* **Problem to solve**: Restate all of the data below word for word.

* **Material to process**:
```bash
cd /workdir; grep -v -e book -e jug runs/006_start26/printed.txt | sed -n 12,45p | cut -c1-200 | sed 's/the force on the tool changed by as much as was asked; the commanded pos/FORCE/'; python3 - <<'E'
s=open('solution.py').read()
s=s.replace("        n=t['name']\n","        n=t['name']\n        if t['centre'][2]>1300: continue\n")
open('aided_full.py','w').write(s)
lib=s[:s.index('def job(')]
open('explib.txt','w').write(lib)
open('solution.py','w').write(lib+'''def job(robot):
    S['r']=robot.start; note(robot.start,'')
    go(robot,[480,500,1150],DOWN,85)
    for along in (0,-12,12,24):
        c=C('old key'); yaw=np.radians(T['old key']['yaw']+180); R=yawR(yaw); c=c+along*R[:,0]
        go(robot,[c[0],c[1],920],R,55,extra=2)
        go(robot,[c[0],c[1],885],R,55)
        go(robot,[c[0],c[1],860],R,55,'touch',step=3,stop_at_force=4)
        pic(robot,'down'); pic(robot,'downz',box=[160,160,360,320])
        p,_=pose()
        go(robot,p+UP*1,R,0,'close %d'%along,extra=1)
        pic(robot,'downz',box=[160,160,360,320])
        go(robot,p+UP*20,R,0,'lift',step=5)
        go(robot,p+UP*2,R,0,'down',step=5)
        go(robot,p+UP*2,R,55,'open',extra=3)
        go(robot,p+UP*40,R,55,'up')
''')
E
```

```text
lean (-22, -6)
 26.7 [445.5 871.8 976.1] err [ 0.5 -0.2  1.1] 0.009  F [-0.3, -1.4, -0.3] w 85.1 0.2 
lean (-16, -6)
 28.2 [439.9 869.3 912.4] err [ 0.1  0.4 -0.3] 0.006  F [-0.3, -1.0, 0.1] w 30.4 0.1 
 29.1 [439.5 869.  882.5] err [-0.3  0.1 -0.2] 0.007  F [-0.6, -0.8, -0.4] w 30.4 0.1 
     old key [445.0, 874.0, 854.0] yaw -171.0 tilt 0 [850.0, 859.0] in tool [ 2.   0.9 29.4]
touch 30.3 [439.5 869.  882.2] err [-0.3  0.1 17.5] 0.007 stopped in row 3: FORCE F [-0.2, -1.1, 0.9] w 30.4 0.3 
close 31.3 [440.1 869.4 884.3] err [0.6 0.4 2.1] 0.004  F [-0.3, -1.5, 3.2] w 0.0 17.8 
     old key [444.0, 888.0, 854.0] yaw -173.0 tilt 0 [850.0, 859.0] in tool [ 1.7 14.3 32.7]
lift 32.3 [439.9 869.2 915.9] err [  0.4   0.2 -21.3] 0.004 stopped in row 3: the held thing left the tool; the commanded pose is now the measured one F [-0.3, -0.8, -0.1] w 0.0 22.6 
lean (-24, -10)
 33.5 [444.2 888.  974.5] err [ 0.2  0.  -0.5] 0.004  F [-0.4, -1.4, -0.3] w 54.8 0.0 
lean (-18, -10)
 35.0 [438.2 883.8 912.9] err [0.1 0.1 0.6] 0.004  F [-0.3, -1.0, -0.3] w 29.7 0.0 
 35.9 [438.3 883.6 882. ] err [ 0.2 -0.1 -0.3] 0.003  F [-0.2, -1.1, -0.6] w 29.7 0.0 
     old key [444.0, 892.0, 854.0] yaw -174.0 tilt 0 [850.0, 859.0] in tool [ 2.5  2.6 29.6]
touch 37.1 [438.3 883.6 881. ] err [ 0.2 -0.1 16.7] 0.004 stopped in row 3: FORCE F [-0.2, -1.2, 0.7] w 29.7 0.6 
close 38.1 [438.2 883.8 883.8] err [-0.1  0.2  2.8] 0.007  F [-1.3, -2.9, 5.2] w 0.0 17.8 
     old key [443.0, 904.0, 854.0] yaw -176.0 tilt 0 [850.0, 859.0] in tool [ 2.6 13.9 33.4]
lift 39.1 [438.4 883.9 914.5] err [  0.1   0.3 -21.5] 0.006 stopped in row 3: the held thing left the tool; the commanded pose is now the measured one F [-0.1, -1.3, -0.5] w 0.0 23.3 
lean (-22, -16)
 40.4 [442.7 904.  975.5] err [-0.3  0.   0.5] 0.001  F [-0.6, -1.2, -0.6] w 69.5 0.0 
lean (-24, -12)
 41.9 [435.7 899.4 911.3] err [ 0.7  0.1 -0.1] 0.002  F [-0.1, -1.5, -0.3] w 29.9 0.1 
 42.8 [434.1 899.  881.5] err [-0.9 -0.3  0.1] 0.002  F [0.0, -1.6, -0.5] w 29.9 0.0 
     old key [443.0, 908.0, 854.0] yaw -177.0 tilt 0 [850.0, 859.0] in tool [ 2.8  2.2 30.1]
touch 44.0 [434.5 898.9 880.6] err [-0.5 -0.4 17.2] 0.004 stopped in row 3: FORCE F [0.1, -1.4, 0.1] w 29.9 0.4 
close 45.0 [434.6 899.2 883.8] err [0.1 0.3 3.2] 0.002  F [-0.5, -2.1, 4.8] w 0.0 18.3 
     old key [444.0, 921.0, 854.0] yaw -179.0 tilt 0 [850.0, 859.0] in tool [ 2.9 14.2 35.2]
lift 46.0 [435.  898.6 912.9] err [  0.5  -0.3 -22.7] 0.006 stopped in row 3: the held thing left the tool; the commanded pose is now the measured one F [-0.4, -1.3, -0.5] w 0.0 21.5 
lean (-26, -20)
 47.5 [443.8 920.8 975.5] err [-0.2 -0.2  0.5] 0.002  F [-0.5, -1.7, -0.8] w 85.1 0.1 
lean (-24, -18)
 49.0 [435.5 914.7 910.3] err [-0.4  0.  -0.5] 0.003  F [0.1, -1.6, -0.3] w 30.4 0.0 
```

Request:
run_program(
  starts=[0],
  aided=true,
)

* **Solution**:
```bash
cd /workdir; grep -v -e book -e jug runs/006_start26/printed.txt | sed -n 12,45p | cut -c1-200 | sed 's/the force on the tool changed by as much as was asked; the commanded pos/FORCE/'; python3 - <<'E'
s=open('solution.py').read()
s=s.replace("        n=t['name']\n","        n=t['name']\n        if t['centre'][2]>1300: continue\n")
open('aided_full.py','w').write(s)
lib=s[:s.index('def job(')]
open('explib.txt','w').write(lib)
open('solution.py','w').write(lib+'''def job(robot):
    S['r']=robot.start; note(robot.start,'')
    go(robot,[480,500,1150],DOWN,85)
    for along in (0,-12,12,24):
        c=C('old key'); yaw=np.radians(T['old key']['yaw']+180); R=yawR(yaw); c=c+along*R[:,0]
        go(robot,[c[0],c[1],920],R,55,extra=2)
        go(robot,[c[0],c[1],885],R,55)
        go(robot,[c[0],c[1],860],R,55,'touch',step=3,stop_at_force=4)
        pic(robot,'down'); pic(robot,'downz',box=[160,160,360,320])
        p,_=pose()
        go(robot,p+UP*1,R,0,'close %d'%along,extra=1)
        pic(robot,'downz',box=[160,160,360,320])
        go(robot,p+UP*20,R,0,'lift',step=5)
        go(robot,p+UP*2,R,0,'down',step=5)
        go(robot,p+UP*2,R,55,'open',extra=3)
        go(robot,p+UP*40,R,55,'up')
''')
E
```

```text
lean (-22, -6)
 26.7 [445.5 871.8 976.1] err [ 0.5 -0.2  1.1] 0.009  F [-0.3, -1.4, -0.3] w 85.1 0.2 
lean (-16, -6)
 28.2 [439.9 869.3 912.4] err [ 0.1  0.4 -0.3] 0.006  F [-0.3, -1.0, 0.1] w 30.4 0.1 
 29.1 [439.5 869.  882.5] err [-0.3  0.1 -0.2] 0.007  F [-0.6, -0.8, -0.4] w 30.4 0.1 
     old key [445.0, 874.0, 854.0] yaw -171.0 tilt 0 [850.0, 859.0] in tool [ 2.   0.9 29.4]
touch 30.3 [439.5 869.  882.2] err [-0.3  0.1 17.5] 0.007 stopped in row 3: FORCE F [-0.2, -1.1, 0.9] w 30.4 0.3 
close 31.3 [440.1 869.4 884.3] err [0.6 0.4 2.1] 0.004  F [-0.3, -1.5, 3.2] w 0.0 17.8 
     old key [444.0, 888.0, 854.0] yaw -173.0 tilt 0 [850.0, 859.0] in tool [ 1.7 14.3 32.7]
lift 32.3 [439.9 869.2 915.9] err [  0.4   0.2 -21.3] 0.004 stopped in row 3: the held thing left the tool; the commanded pose is now the measured one F [-0.3, -0.8, -0.1] w 0.0 22.6 
lean (-24, -10)
 33.5 [444.2 888.  974.5] err [ 0.2  0.  -0.5] 0.004  F [-0.4, -1.4, -0.3] w 54.8 0.0 
lean (-18, -10)
 35.0 [438.2 883.8 912.9] err [0.1 0.1 0.6] 0.004  F [-0.3, -1.0, -0.3] w 29.7 0.0 
 35.9 [438.3 883.6 882. ] err [ 0.2 -0.1 -0.3] 0.003  F [-0.2, -1.1, -0.6] w 29.7 0.0 
     old key [444.0, 892.0, 854.0] yaw -174.0 tilt 0 [850.0, 859.0] in tool [ 2.5  2.6 29.6]
touch 37.1 [438.3 883.6 881. ] err [ 0.2 -0.1 16.7] 0.004 stopped in row 3: FORCE F [-0.2, -1.2, 0.7] w 29.7 0.6 
close 38.1 [438.2 883.8 883.8] err [-0.1  0.2  2.8] 0.007  F [-1.3, -2.9, 5.2] w 0.0 17.8 
     old key [443.0, 904.0, 854.0] yaw -176.0 tilt 0 [850.0, 859.0] in tool [ 2.6 13.9 33.4]
lift 39.1 [438.4 883.9 914.5] err [  0.1   0.3 -21.5] 0.006 stopped in row 3: the held thing left the tool; the commanded pose is now the measured one F [-0.1, -1.3, -0.5] w 0.0 23.3 
lean (-22, -16)
 40.4 [442.7 904.  975.5] err [-0.3  0.   0.5] 0.001  F [-0.6, -1.2, -0.6] w 69.5 0.0 
lean (-24, -12)
 41.9 [435.7 899.4 911.3] err [ 0.7  0.1 -0.1] 0.002  F [-0.1, -1.5, -0.3] w 29.9 0.1 
 42.8 [434.1 899.  881.5] err [-0.9 -0.3  0.1] 0.002  F [0.0, -1.6, -0.5] w 29.9 0.0 
     old key [443.0, 908.0, 854.0] yaw -177.0 tilt 0 [850.0, 859.0] in tool [ 2.8  2.2 30.1]
touch 44.0 [434.5 898.9 880.6] err [-0.5 -0.4 17.2] 0.004 stopped in row 3: FORCE F [0.1, -1.4, 0.1] w 29.9 0.4 
close 45.0 [434.6 899.2 883.8] err [0.1 0.3 3.2] 0.002  F [-0.5, -2.1, 4.8] w 0.0 18.3 
     old key [444.0, 921.0, 854.0] yaw -179.0 tilt 0 [850.0, 859.0] in tool [ 2.9 14.2 35.2]
lift 46.0 [435.  898.6 912.9] err [  0.5  -0.3 -22.7] 0.006 stopped in row 3: the held thing left the tool; the commanded pose is now the measured one F [-0.4, -1.3, -0.5] w 0.0 21.5 
lean (-26, -20)
 47.5 [443.8 920.8 975.5] err [-0.2 -0.2  0.5] 0.002  F [-0.5, -1.7, -0.8] w 85.1 0.1 
lean (-24, -18)
 49.0 [435.5 914.7 910.3] err [-0.4  0.  -0.5] 0.003  F [0.1, -1.6, -0.3] w 30.4 0.0 
```

Request:
run_program(
  starts=[0],
  aided=true,
)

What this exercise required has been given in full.